Overheads, excluding non-recurring items, have increased by
11% year on year reflecting the increase in volume. Overall
operating profits of £0.7m have been achieved compared to
losses of £0.6m in the prior year and £7.7m in the second half
of 2000. Prior to non recurring items, the operating loss for
the second half of 2000 was £1.6m. The first half of 2001
therefore represents a substantial improvement.
Our associates, Kaye Office Supplies and EXY Group, have
contributed operating profits of £0.2m, but added £0.6m to the
Group's interest charge.
The Group's overall loss before tax is £1.5m. A tax charge of
£0.4m has been provided for as losses in Continental Europe
cannot be fully relieved in this period.
Net debt at 30 June 2001 was £35.5m, an increase of £6.5m from
the same period last year. This reflects the losses incurred
in the second half of 2000. Net working capital is £4.1m less
than at June 2000.
Dividend
The Board does not propose a dividend for the six months ended
30 June 2001.
Operational review
We have been successful in growing revenue in excess of the
market rate and therefore have won market share. In the first
half of 2001 UK revenue has increased by 34% year on year
whilst in Continental Europe it has increased by 21%.
With our initial objective of revenue recovery achieved,
following the return to in-house logistics, our focus is now
on the restoration of gross margins. As cash availability has
tightened we have not been able to maximise the benefit from
early settlement discounts and other buying opportunities,
which has delayed the recovery in gross margins. A number of
programs and initiatives are now in place to accelerate this
process, although the full impact may not be seen for a period
of time.
As we emerge from the lengthy period of disruption we
experienced in Europe it is pleasing to note that overheads,
as a percentage of turnover, are at their lowest level for
five years. We are aware that further efficiencies are
required and we will be continuing our business process review
to seek further improvements.
The return to operating profit has been achieved by the
continuing growth of the UK and Scandinavia and the reduction
of losses in Continental Europe. Operating profit in the UK
and Scandinavia grew by 24% year-on-year to £3.4m, as we
continue to build on solid foundations. In Continental Europe
the operating losses seen in the second half of 2000 have been
reduced by 28%, but are still significant at £2.2m.
Our e-commerce programmes have been highly successful with
over 12% of Group revenue now being generated by electronic
means. A number of significant customers across all channels
now trade with us electronically. In addition, activities with
key vendors have begun to reduce the processing cost of
product procurement. As electronic integration develops,
further benefits are anticipated in improved product
availability and reduced stockholding costs.
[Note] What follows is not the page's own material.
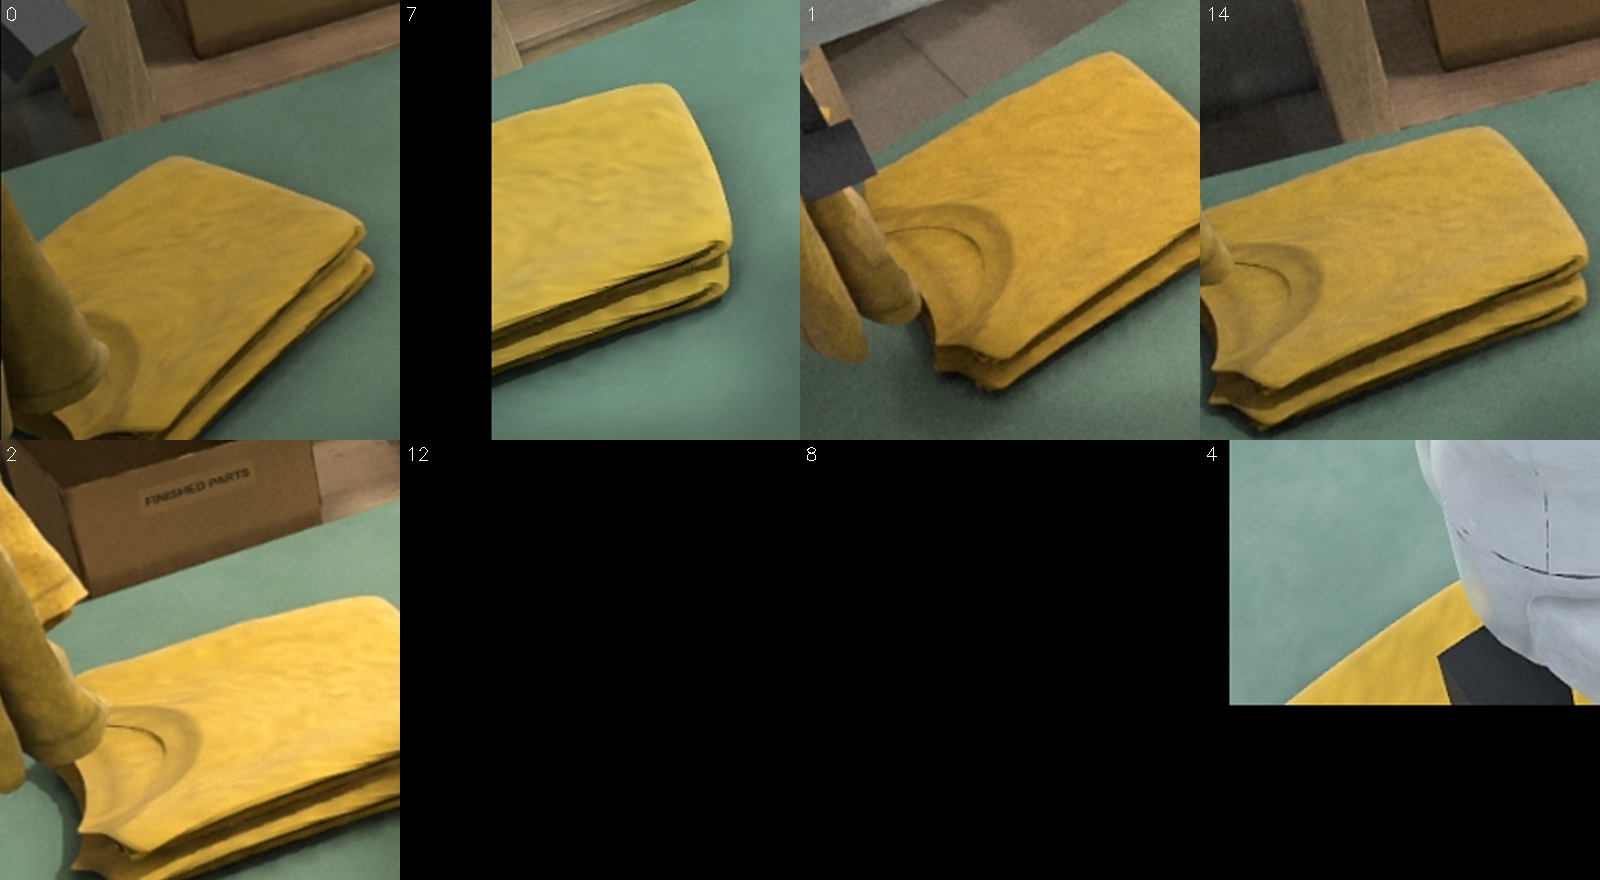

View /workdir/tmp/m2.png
Revenue for the first half at Kaye was close to target at
£106.5m and was marginally ahead of the previous year. As
previously reported Kaye suffered some service problems late
in 2000. The short-term additional costs of restoring
acceptable service levels continued well into this year. Also,
increased costs have been incurred in preparation for the
commissioning of Kaye's new state-of-the-art distribution
facility. It is expected that the improvements in Kaye's
distribution network will be significant following this
investment. The continuing investment programme in Kaye
requires a refinancing of the company, likely to include an
equity injection by existing shareholders, which is expected
to take place within the next few weeks.
Proposed investment & Strategic Alliance
A circular was sent to shareholders on 10 August 2001,
detailing the terms of the proposed Strategic Alliance with
Daisytek International Corporation, a Nasdaq quoted
distributor of computer and office supplies, and investment by
Daisytek of up to £10.0m in the Group. An Extraordinary
General Meeting, held earlier today, ratified the proposals by
passing the resolution set out in the circular.
In addition to its investment, the board of Daisytek has
indicated that it may be willing to advance up to £5.0m of
credit facilities to the Group for investment purposes,
subject to negotiation and execution of a legally binding
agreement on commercial arm's length terms. This funding would
enable the Group to participate in any equity call from Kaye.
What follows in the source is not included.